В ходе запутанных донельзя дискуссий и утомительного торга Козефу Й. удалось, через несколько дней, купить у толстяка поношенную спецовку с лохмотьями вместо подкладки. Надев ее и глядясь в зеркало, Козеф Й. испытал неловкость и чувство несправедливости. Никогда он не был одет так скверно и никогда не был так растерян. Его даже потянуло хотя бы денька на три вернуться в свою камеру, лишь бы отдышаться немного в тишине.
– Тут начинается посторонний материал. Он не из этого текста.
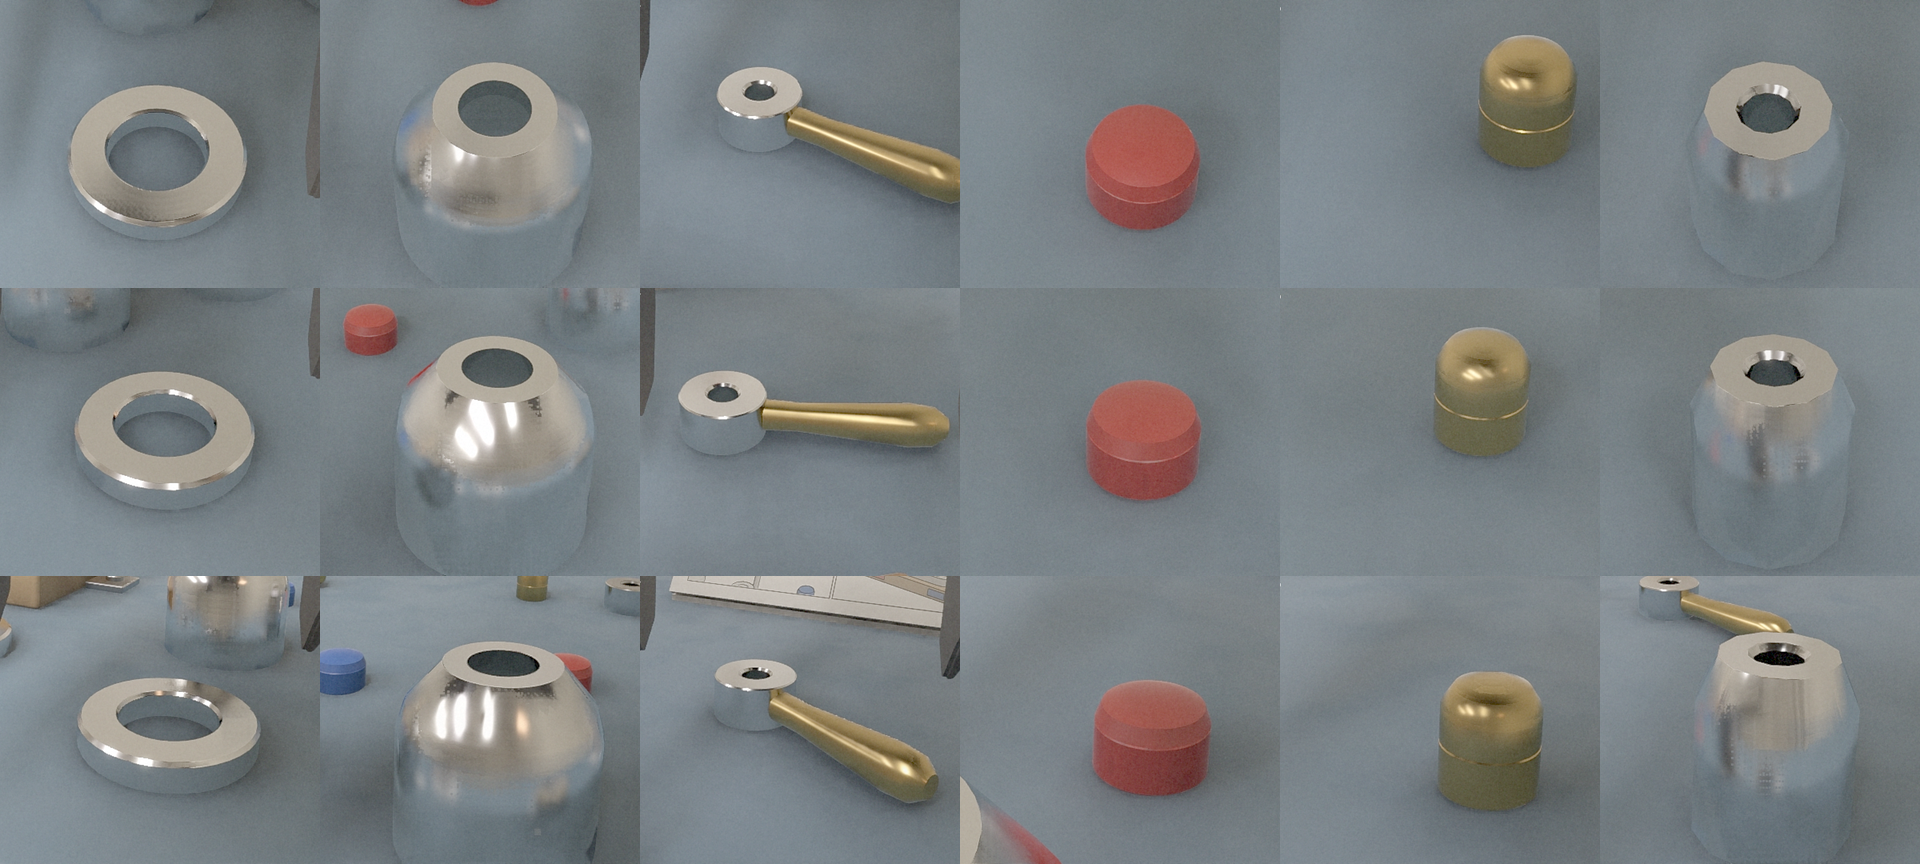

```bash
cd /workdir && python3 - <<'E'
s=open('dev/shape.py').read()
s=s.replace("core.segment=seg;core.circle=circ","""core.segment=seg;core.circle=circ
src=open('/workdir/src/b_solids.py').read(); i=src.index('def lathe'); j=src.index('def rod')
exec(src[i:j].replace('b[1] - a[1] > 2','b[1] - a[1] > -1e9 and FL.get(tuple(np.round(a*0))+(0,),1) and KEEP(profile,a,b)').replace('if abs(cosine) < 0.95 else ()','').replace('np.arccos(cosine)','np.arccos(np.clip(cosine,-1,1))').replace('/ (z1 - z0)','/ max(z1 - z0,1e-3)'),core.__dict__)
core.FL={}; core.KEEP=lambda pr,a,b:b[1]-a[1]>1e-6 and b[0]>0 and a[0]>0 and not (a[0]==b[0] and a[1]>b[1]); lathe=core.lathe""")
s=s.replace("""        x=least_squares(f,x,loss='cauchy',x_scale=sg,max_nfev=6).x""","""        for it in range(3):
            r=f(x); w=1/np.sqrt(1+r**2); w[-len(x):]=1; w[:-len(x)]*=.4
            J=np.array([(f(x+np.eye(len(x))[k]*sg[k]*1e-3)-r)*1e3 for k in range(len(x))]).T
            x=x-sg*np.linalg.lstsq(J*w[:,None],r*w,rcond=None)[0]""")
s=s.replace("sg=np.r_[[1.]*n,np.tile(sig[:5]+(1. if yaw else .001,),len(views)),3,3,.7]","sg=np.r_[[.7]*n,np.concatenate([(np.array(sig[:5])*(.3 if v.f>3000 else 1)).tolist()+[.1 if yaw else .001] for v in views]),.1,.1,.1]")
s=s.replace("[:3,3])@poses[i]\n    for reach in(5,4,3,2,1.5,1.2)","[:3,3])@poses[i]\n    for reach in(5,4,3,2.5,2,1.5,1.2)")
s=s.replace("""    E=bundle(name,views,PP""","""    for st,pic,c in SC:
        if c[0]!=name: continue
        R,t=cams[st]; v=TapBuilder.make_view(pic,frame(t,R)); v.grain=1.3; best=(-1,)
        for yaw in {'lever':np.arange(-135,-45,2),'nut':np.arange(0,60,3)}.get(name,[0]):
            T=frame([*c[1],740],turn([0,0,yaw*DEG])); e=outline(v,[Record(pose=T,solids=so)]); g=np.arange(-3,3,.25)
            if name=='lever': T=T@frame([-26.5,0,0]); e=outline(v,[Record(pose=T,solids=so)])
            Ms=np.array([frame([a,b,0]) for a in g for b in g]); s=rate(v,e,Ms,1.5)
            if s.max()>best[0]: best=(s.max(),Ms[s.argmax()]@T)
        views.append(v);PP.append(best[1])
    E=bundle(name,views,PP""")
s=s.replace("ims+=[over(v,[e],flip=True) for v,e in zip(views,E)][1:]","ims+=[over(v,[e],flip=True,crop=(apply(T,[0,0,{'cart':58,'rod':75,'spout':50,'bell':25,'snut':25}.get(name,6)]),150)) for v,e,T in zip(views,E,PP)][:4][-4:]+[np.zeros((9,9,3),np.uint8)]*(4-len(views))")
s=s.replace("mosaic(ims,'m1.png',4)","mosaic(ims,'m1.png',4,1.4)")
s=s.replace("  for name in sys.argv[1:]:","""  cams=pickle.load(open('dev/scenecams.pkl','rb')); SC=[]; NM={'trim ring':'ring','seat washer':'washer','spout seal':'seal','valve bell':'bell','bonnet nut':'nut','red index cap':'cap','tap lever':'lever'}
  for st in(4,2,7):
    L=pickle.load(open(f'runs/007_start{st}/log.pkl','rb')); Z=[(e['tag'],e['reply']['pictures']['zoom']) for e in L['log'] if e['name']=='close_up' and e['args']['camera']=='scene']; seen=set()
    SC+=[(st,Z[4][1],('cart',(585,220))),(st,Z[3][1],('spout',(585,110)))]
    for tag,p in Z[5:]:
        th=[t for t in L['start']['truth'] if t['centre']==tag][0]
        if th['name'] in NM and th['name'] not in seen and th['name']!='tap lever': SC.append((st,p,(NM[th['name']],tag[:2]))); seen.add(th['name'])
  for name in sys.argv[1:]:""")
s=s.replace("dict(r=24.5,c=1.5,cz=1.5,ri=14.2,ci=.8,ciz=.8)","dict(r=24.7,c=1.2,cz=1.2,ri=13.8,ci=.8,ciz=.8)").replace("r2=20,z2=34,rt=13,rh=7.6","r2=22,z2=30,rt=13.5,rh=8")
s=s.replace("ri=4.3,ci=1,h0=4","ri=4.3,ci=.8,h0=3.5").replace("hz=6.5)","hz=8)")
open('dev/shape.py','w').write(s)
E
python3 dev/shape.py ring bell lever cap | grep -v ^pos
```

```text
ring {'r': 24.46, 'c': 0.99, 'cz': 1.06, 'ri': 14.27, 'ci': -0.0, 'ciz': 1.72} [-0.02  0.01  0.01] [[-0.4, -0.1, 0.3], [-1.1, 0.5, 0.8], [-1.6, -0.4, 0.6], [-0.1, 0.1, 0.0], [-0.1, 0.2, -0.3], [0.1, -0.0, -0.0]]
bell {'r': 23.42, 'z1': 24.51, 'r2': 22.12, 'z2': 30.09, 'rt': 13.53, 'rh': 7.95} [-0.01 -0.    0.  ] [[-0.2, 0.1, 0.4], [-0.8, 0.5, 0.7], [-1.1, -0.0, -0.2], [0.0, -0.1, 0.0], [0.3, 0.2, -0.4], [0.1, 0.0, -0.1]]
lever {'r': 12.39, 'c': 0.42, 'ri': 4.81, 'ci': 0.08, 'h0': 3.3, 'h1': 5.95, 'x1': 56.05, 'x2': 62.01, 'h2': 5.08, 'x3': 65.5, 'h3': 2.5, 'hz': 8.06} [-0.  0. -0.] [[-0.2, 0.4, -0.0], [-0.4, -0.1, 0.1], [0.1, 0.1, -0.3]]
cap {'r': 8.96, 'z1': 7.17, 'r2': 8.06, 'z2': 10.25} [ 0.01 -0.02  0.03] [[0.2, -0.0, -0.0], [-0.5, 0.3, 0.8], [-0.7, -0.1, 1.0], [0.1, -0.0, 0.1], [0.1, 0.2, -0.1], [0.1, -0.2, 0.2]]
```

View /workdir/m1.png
По вечерам двое охранников спасались от стужи подогретым вином на кухне у Розетты.
Охранники наливали ему вина и просили еще разок рассказать, как проходила аудиенция у Полковника. Уже несколько недель никто не видел Полковника. Козеф Й., в сущности, был последним человеком, с которым беседовал Полковник. Все приказы поступали теперь на бумажонках, вырванных, похоже, из школьной тетрадки. Было ясно, что происходит что-то нехорошее. Полковник недоволен. Это явствовало и из краткого и сухого тона приказов. Что-то происходило в душе Полковника. Если он, Полковник, выбрал такую форму затворничества, значит, это затворничество — ответ и ничто иное.